I could tell he was lying. I also had proof that he was lying, because i just cleaned the lockers and he had nothing in there. I smirked to myself and told him to go ahead.
When he came out, i looked at him. He flinched when he caught my stare and turned his face. He dug his head into his sweater trying to hid his blush. How cute, i thought. Since it was a holiday and he came all the way here just to have a chat, i might as well go hang out with him today. "Hey, Zoro. You wanna hang out today?" i asked with a big goofy grin on my face.
He looked at me and grinned back. I took that as a yes.
We walked outside for awhile. Again, i did most of the talking. We argued and laughed at each other. Then i suddenly said something i was suppose to keep in my head. I stopped, and i stepped in front of him.
"I always wanted a stylish boyfriend. One that was cute and was up to date with the latest gossip" He seemed to be a tad bit annoyed by this. "...But i rather choose to be with you, instead of the cutest guy on this planet." I grinned at him.
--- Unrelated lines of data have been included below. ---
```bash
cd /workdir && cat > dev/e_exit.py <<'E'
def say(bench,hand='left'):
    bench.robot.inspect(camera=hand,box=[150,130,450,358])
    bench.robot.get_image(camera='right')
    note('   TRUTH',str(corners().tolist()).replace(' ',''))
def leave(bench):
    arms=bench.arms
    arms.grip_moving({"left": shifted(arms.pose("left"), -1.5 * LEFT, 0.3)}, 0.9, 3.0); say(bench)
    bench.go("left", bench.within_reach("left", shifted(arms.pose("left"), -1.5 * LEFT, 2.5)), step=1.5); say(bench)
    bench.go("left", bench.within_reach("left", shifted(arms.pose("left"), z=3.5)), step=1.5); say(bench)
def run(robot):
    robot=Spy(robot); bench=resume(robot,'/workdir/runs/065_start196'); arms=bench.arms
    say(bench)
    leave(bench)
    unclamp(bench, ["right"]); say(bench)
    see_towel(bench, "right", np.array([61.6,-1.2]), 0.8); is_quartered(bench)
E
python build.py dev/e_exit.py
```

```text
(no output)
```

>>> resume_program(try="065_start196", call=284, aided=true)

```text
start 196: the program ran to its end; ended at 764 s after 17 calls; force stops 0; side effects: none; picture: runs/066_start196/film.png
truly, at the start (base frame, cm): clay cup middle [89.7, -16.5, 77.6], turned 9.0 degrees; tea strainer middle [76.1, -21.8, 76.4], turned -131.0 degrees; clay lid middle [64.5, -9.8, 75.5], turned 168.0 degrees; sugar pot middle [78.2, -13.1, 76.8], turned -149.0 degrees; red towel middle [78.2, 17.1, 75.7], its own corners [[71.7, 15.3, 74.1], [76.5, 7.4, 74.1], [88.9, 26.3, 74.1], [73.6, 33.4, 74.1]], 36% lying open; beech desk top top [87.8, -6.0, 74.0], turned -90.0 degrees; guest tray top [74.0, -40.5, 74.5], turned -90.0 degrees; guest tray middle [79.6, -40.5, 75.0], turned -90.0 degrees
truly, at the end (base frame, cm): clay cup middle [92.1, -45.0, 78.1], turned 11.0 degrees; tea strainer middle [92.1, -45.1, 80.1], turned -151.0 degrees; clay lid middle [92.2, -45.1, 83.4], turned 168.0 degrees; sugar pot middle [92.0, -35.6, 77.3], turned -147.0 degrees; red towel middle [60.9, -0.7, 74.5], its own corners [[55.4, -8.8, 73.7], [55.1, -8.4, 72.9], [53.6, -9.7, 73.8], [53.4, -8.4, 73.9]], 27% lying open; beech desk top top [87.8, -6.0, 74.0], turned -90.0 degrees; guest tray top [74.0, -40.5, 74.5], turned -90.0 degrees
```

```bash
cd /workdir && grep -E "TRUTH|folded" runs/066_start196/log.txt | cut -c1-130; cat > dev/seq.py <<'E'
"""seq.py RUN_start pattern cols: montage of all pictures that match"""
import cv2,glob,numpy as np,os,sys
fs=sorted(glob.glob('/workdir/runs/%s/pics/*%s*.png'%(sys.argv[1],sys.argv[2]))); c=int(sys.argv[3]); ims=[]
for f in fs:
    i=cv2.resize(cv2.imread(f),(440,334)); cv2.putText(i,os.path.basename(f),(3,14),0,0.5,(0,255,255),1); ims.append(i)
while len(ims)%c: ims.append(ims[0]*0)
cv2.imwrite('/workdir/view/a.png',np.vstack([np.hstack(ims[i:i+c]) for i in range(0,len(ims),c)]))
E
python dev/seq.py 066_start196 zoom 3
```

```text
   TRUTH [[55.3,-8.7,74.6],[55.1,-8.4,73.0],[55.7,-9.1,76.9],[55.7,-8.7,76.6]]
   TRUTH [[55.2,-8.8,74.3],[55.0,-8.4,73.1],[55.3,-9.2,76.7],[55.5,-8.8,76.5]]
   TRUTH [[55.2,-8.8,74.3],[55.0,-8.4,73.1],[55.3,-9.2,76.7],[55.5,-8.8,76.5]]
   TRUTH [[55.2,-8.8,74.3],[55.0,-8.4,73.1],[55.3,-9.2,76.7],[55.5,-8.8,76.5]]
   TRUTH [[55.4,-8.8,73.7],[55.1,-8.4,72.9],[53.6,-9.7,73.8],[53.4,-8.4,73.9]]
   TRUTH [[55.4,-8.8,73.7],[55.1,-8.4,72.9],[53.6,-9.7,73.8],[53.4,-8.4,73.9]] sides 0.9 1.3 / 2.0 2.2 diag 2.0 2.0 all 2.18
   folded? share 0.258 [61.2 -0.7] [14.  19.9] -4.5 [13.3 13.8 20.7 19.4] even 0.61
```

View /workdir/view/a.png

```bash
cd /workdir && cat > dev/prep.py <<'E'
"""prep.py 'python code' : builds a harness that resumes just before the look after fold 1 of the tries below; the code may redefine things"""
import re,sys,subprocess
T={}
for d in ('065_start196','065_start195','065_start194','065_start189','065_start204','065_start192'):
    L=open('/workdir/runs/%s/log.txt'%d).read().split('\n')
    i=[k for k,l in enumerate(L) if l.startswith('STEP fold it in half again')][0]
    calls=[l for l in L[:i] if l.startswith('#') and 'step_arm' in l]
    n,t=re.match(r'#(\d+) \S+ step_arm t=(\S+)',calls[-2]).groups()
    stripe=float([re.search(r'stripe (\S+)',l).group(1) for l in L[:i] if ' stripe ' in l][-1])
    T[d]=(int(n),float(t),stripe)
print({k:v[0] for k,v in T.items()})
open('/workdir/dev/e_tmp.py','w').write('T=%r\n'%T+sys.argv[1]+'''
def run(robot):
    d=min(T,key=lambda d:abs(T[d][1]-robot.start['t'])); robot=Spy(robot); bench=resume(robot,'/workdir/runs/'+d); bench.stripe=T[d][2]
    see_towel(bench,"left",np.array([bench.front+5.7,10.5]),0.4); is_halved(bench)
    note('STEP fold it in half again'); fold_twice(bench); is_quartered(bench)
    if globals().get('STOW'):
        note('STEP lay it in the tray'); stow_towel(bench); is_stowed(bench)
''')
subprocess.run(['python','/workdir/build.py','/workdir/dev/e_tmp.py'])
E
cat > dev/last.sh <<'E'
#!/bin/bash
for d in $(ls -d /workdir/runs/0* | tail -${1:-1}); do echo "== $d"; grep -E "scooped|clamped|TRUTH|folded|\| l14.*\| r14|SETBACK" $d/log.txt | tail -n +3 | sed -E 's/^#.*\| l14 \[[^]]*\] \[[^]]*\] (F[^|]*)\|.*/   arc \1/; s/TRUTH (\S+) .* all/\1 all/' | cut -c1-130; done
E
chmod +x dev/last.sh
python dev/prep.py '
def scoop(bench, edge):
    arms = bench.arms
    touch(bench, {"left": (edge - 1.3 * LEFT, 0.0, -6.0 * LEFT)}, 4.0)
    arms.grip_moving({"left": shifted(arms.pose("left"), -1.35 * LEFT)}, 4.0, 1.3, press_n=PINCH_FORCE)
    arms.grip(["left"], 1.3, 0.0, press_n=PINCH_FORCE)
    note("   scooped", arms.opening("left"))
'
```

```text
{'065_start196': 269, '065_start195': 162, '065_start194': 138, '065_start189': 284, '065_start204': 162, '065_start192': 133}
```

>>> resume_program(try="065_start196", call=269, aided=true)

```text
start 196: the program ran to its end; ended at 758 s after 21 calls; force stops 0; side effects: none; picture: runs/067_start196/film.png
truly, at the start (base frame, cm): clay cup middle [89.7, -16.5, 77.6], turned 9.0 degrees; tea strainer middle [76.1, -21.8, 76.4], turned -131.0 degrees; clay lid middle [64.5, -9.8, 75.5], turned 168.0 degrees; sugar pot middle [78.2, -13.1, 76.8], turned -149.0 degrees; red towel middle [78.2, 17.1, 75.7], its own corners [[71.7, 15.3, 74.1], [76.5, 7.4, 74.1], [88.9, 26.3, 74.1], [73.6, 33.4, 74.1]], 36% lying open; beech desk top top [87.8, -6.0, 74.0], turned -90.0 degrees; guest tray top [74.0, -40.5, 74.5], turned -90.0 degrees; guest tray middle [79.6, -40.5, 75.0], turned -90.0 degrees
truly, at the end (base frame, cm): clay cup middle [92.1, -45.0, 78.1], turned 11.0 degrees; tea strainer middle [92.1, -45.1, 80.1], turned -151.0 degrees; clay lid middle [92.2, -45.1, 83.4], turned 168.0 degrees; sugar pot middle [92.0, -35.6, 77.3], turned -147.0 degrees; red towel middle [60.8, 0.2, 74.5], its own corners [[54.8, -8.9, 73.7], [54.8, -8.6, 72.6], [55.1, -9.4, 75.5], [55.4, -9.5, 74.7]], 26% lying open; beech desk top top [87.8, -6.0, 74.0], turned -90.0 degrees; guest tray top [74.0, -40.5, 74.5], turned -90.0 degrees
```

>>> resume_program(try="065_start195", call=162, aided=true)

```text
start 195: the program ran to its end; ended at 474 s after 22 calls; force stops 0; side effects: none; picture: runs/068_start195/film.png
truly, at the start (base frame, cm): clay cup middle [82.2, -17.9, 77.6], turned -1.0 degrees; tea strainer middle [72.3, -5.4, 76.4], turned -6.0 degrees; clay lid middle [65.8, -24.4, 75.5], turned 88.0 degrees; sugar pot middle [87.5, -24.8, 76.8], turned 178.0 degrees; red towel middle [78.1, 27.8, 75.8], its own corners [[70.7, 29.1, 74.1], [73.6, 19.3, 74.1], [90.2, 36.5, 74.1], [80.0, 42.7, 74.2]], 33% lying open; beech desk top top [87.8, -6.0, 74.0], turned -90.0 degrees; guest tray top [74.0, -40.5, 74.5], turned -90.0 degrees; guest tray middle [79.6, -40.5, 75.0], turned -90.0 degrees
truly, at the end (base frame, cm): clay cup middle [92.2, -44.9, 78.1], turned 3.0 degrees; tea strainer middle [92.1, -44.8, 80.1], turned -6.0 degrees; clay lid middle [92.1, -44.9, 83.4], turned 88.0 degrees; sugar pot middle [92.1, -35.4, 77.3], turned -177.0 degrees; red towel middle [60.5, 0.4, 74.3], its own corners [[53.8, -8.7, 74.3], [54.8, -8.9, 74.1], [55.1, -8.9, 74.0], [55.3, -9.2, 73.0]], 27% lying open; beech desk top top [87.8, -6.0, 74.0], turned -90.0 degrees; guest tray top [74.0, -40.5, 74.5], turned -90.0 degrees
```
He's scowling face turned into a disappointed face. I began to worry, i thought he'd be happy to hear me confess. I was about to say something to break the silence, but he cut me off.
"You know already, i'm not cute. I'm not romantic. I know for sure i'd probably make you cry. I'm rough with people. and i don't care about how i look like, so being stylish is out of the question for me. With all that, are you still willing to be with me?" he asked seriously.
I smiled. "Definitely."
His face turned pitch red. "Then...i'm in your care."
He wasn't my ideal, but definitely. He was the prefect boyfriend.